Comment l'Europe libérale, laïque, formée aux idées de liberté du XVIIIe siècle, pourrait-elle poursuivre des relations équilibrées avec une Amérique qui serait en train d'oublier le tamis des “Lumières” pour en revenir au purisme, au simplisme de ses origines du XVIIe siècle ? C'est à ce point où l'état de susception n'est plus acceptable, lorsque la hiérarchie dont on attend les ordres (l'Amérique) devient soupçonnable à merci d'être schismatique et proche de plonger dans l'obscurantisme. (Ces jugements, du point de vue libéral.)
Mais nous sommes dans le royaume bien terrestre, même si c'est le Royaume de Dieu, là où la force paye, continue à payer. Les Américains nous le démontrent chaque jour, comme ils nous montrent également (pour qui sait voir) que la notion de “force” doit être étudiée de plus près ; point seulement la puissance brute, et même cette puissance plus douteuse qu'on ne croit, mais d'abord l'influence, on l'a vu. L'Europe soumise à cette influence se trouve devant le dilemme qu'on répète sempiternellement, mais le comportement de l'Amérique l'aidera dans le choix qu'elle sera obligée de faire. Mais l'Europe est trop faible aujourd'hui, par sa propre conviction, pour espérer transformer ce malaise qui grandit en une opposition décidée à l'emportement américain. Il lui faut des alliés. Elle n'en trouvera pas dans le reste du monde, qui observe la scène transatlantique sans risquer une seconde de s'y aventurer.
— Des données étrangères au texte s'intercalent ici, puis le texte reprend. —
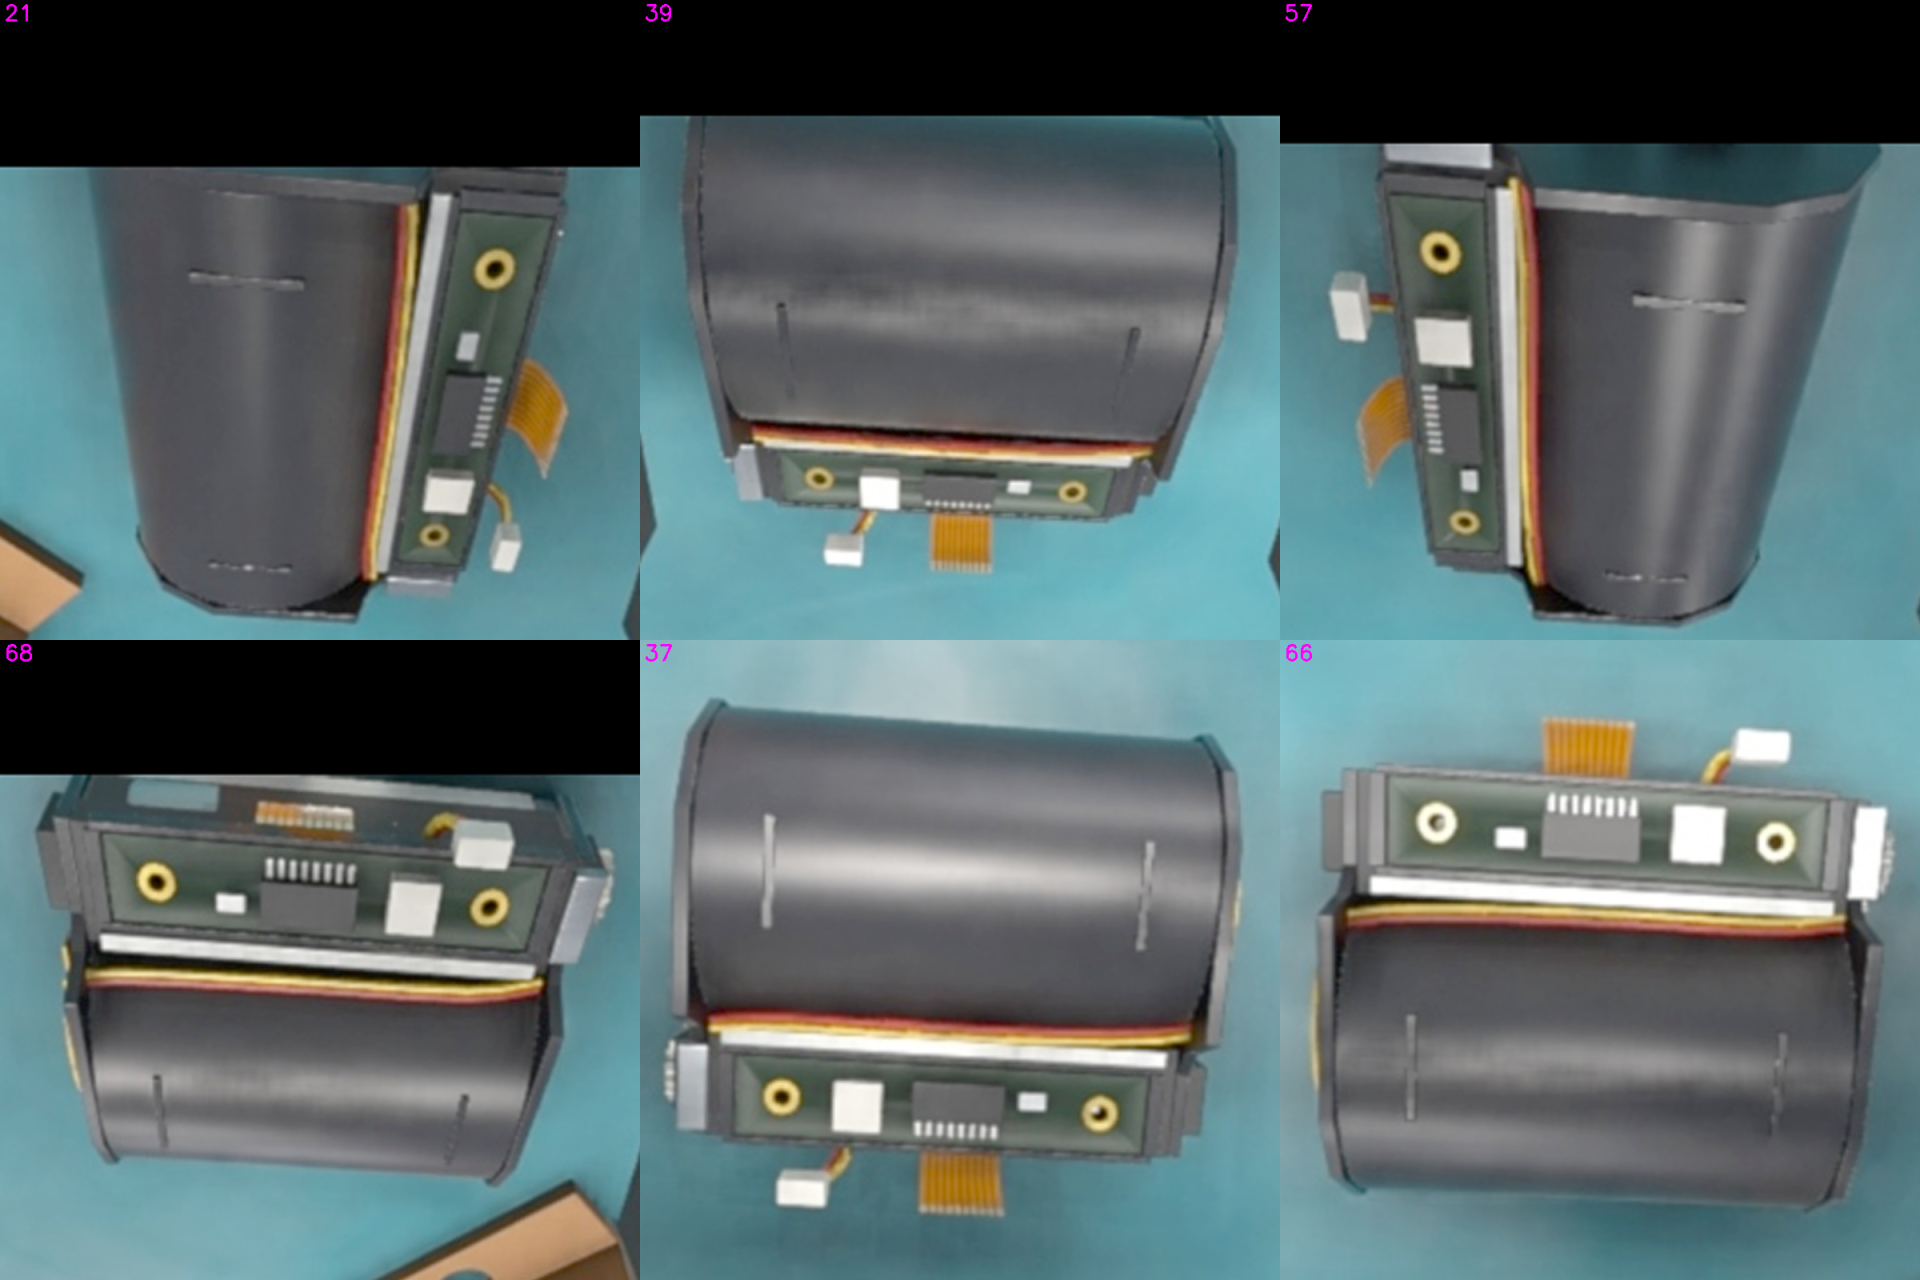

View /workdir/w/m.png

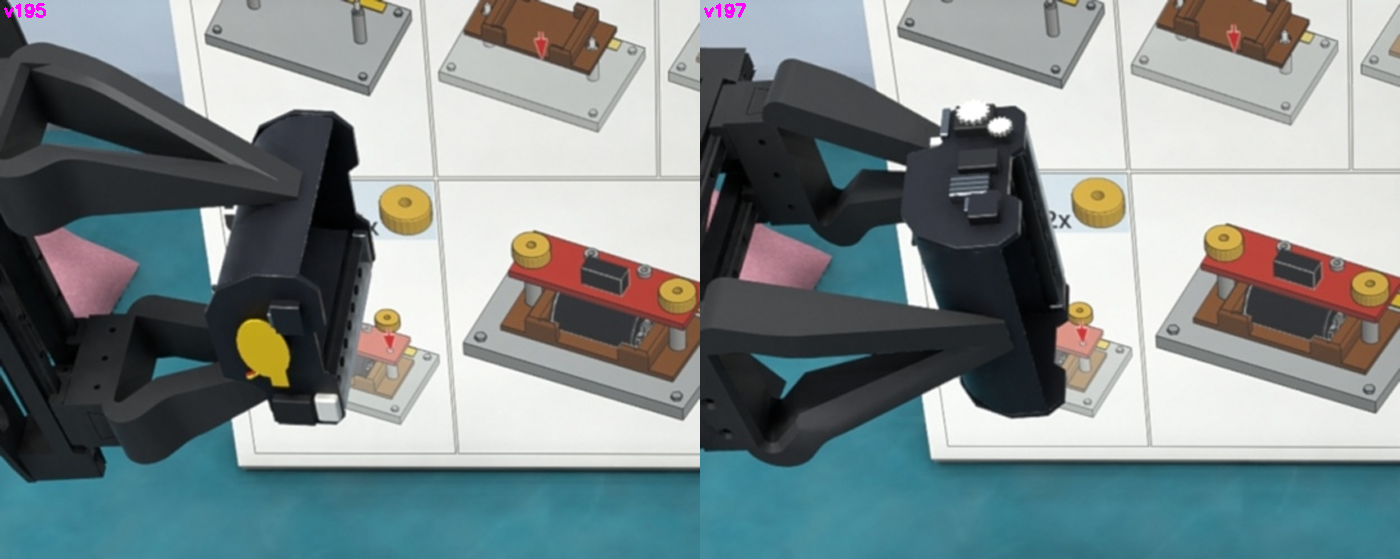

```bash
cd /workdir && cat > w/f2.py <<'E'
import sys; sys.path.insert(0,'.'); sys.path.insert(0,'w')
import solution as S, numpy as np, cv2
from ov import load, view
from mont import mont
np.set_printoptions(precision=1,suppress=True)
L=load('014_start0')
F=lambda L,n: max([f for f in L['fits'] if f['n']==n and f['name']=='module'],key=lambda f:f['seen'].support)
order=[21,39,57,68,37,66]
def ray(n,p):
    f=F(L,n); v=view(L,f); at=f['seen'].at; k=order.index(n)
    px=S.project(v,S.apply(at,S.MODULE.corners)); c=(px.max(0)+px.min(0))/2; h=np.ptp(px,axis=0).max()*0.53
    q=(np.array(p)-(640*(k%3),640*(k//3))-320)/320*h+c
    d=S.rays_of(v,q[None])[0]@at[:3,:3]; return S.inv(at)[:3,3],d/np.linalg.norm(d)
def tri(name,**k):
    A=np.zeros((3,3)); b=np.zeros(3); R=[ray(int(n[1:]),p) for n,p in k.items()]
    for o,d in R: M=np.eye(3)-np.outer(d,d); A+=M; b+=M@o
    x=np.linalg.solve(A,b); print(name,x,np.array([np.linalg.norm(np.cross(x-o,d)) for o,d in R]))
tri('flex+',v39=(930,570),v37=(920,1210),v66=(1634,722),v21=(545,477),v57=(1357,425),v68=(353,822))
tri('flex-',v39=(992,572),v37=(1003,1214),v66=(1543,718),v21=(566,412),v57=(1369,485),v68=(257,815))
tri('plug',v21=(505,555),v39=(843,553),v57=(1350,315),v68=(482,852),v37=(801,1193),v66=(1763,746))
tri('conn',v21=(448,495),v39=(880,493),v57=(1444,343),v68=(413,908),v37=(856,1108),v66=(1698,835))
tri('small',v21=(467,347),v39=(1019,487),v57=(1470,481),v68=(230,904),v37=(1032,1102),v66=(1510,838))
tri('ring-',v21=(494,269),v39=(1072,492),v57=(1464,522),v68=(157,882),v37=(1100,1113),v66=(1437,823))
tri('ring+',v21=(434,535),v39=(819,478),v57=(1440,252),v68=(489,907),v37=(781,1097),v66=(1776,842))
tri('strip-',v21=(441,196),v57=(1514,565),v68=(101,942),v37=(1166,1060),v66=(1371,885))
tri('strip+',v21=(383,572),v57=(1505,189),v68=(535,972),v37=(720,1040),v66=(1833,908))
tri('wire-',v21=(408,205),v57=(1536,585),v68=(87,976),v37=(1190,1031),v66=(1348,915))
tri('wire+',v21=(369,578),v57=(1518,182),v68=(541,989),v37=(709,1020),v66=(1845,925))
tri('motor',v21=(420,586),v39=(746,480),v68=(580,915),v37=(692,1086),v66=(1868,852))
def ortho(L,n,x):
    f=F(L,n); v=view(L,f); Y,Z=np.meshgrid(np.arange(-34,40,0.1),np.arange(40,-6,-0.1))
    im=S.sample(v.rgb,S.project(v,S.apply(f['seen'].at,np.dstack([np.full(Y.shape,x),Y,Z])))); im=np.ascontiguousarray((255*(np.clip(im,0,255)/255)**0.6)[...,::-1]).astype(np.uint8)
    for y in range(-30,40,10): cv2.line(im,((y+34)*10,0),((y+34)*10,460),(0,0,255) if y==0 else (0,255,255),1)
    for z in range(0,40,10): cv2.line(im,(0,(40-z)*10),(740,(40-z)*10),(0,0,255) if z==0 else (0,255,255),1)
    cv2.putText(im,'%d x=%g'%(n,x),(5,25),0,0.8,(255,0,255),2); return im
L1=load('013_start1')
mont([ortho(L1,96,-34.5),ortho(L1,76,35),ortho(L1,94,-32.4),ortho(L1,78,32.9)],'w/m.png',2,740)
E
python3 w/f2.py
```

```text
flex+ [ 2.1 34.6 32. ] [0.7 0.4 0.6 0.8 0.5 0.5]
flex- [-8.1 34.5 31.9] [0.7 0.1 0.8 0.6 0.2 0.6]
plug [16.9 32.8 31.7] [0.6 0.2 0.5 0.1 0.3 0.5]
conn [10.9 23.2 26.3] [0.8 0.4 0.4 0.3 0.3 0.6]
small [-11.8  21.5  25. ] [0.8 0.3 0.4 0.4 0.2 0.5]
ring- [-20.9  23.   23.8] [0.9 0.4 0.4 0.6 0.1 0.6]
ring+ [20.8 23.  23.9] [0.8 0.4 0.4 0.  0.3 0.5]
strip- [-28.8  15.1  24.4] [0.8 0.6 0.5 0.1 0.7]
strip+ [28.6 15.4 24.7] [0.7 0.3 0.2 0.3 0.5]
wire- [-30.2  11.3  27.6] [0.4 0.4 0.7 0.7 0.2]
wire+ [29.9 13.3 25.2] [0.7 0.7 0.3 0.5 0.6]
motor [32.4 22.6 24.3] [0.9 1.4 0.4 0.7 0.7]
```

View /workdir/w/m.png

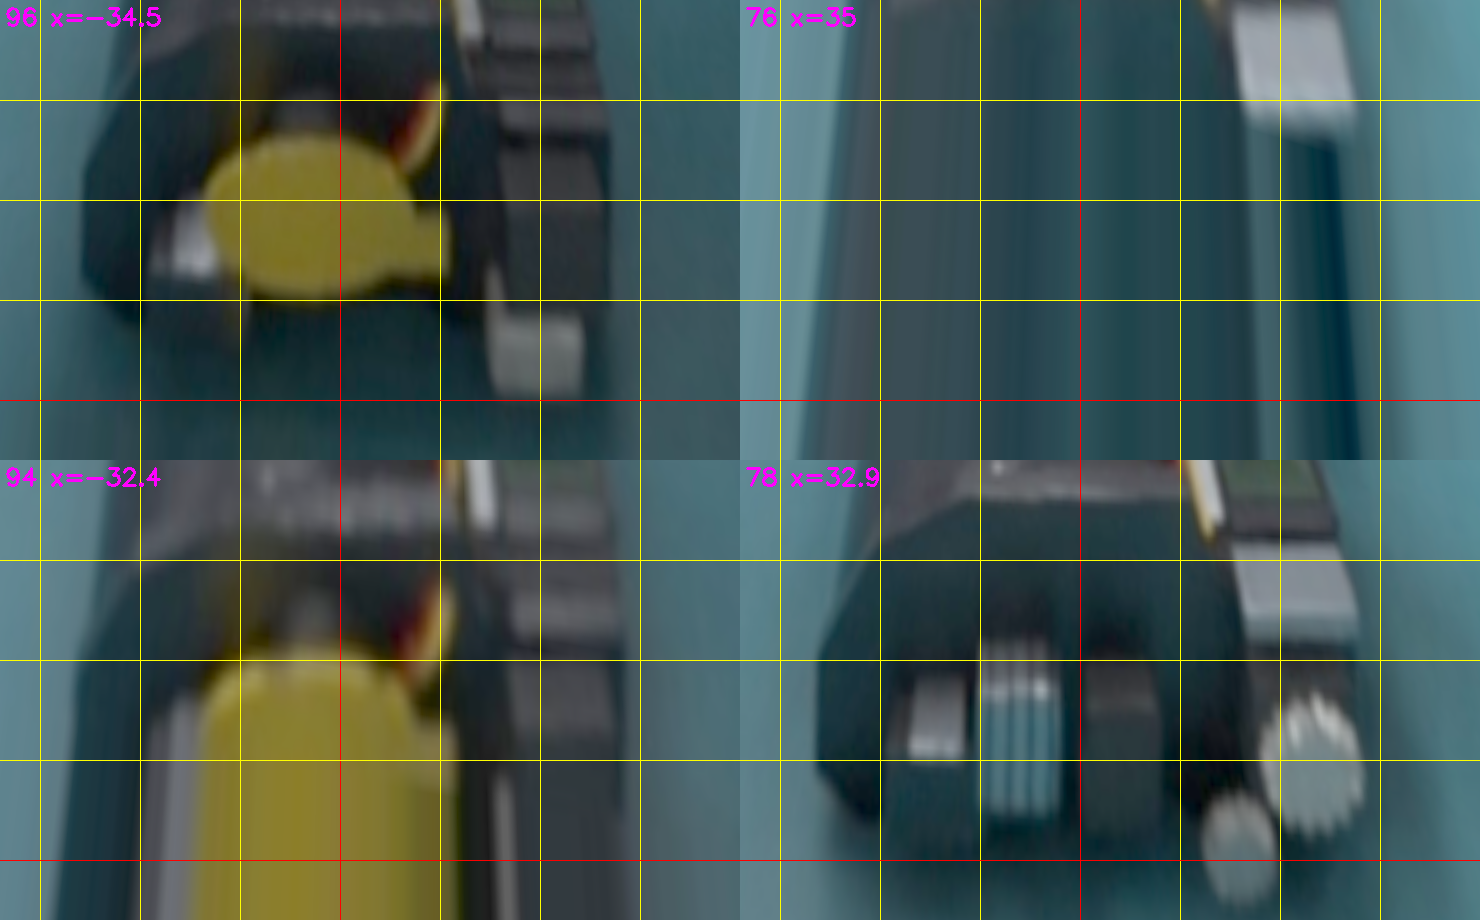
La situation hypothétique que nous traçons est la description de la forme que prendrait un mouvement que nous jugeons irréversible, qui est le déclin américain. « La vraie question n'est pas de savoir si l'hégémonie US décline, mais si les USA peuvent trouver une façon de décliner gracieusement, avec un minimum de dommages pour le monde et pour elle-même », écrit Immanuel Wallerstein, de Yale University (Foreign Policy, juillet-août 2002) : l'option que nous examinons, celle de la poussée religieuse, est le terme du déclin brutal de l'alternative envisagée par Wallerstein. Dans cette perspective, l'Europe devra trouver un allié dans le domaine où la pression se fera sentir. Cet allié, c'est l'Église de Rome, l'Église catholique. Cette puissance soft pourrait jouer, vis-à-vis des USA, le rôle qu'elle joua vis-à-vis de l'URSS dans les années 1980, en élisant un pape polonais. Elle tient dans sa manche le formidable atout de la puissance montante du catholicisme hispanique, au Mexique et aux USA. C'est selon cette perspective qu'il faut observer la possibilité qu'on évoque de l'élection d'un pape d'origine hispanique, direct ou deuxième successeur de Jean-Paul II selon la stratégie qu'adopterait l'Église.
@CHAPTER FINAL = Perspective étrange, ressuscitant une référence à un passé qui semblait enfui à jamais, dans un temps où l'affrontement avec le terrorisme ne craint pas cette référence et accentue encore son crédit nouveau. Enfin, cette perspective s'inscrit dans un courant où des réflexions nouvelles envisagent le retour à des valeurs conservatrices, dans un sens culturel et traditionnel dont l'Église catholique est porteuse et nullement dans le sens faussement droitier de courants libéraux prisonniers de leur option moderniste et économiste.